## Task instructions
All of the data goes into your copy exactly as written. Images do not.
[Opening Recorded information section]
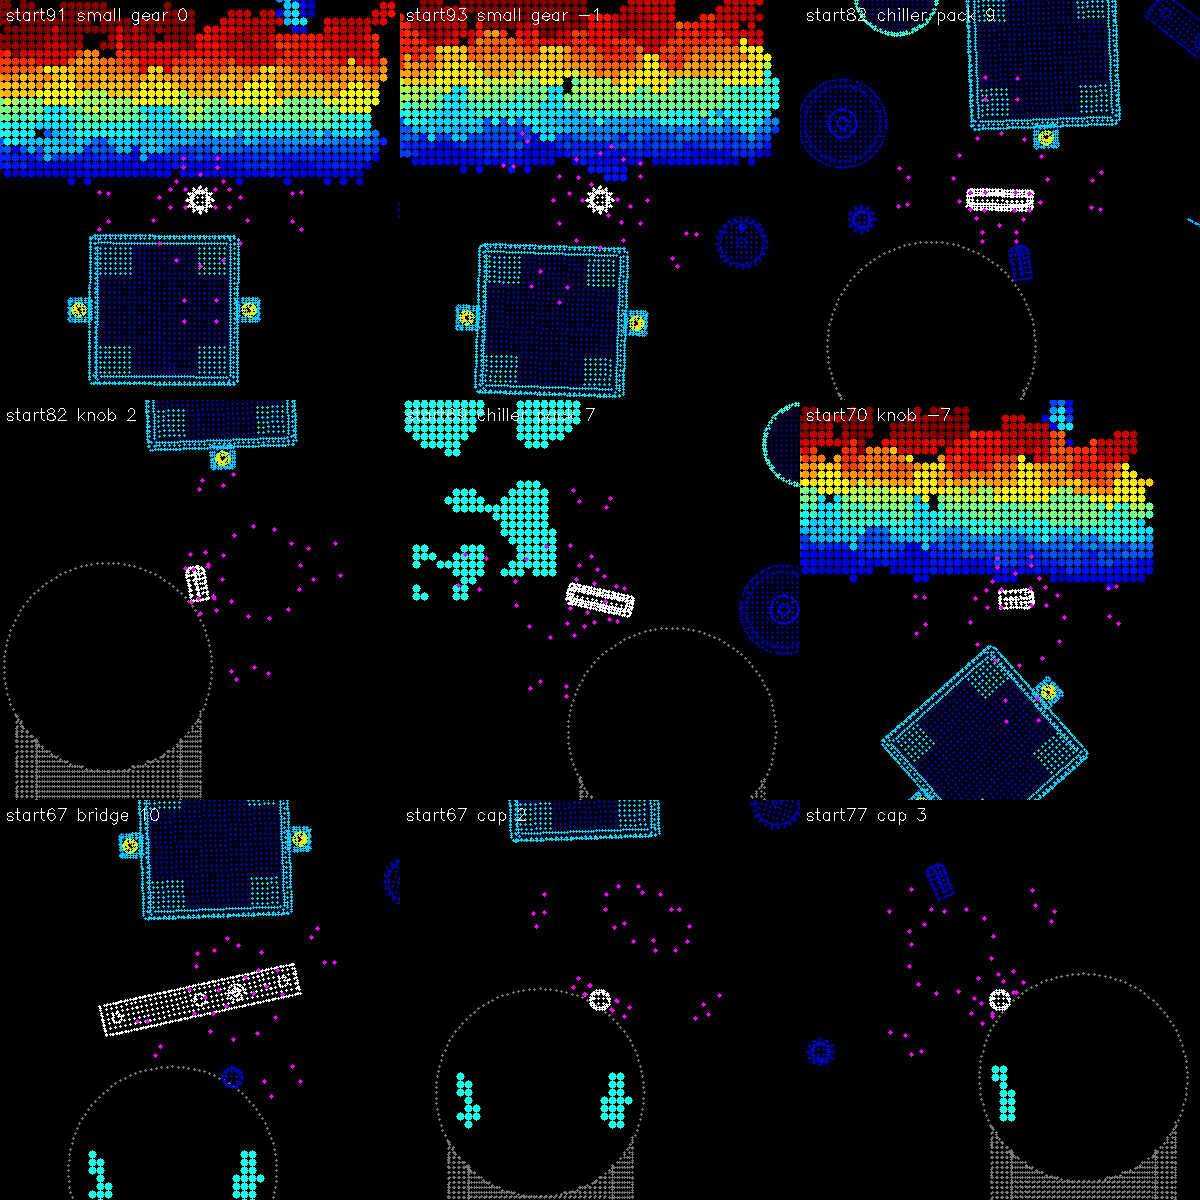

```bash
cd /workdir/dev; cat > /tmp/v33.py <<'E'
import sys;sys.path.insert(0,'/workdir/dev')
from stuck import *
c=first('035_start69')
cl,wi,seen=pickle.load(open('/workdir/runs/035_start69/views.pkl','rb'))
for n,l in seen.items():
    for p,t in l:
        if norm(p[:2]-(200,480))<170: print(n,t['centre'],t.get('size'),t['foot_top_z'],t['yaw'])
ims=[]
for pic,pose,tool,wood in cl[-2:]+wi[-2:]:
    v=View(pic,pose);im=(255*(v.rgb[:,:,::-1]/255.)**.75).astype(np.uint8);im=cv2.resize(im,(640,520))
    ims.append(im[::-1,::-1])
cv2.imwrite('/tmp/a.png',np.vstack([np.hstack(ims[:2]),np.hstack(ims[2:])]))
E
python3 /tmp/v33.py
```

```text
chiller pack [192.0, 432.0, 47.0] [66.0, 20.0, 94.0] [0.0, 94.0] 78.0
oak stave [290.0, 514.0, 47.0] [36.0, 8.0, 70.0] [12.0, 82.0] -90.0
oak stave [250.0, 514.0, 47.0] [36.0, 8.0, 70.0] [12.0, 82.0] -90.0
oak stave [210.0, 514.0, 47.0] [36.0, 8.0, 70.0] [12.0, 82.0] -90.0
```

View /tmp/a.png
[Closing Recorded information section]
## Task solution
```bash
cd /workdir/dev; cat > /tmp/v33.py <<'E'
import sys;sys.path.insert(0,'/workdir/dev')
from stuck import *
c=first('035_start69')
cl,wi,seen=pickle.load(open('/workdir/runs/035_start69/views.pkl','rb'))
for n,l in seen.items():
    for p,t in l:
        if norm(p[:2]-(200,480))<170: print(n,t['centre'],t.get('size'),t['foot_top_z'],t['yaw'])
ims=[]
for pic,pose,tool,wood in cl[-2:]+wi[-2:]:
    v=View(pic,pose);im=(255*(v.rgb[:,:,::-1]/255.)**.75).astype(np.uint8);im=cv2.resize(im,(640,520))
    ims.append(im[::-1,::-1])
cv2.imwrite('/tmp/a.png',np.vstack([np.hstack(ims[:2]),np.hstack(ims[2:])]))
E
python3 /tmp/v33.py
```

```text
chiller pack [192.0, 432.0, 47.0] [66.0, 20.0, 94.0] [0.0, 94.0] 78.0
oak stave [290.0, 514.0, 47.0] [36.0, 8.0, 70.0] [12.0, 82.0] -90.0
oak stave [250.0, 514.0, 47.0] [36.0, 8.0, 70.0] [12.0, 82.0] -90.0
oak stave [210.0, 514.0, 47.0] [36.0, 8.0, 70.0] [12.0, 82.0] -90.0
```

View /tmp/a.png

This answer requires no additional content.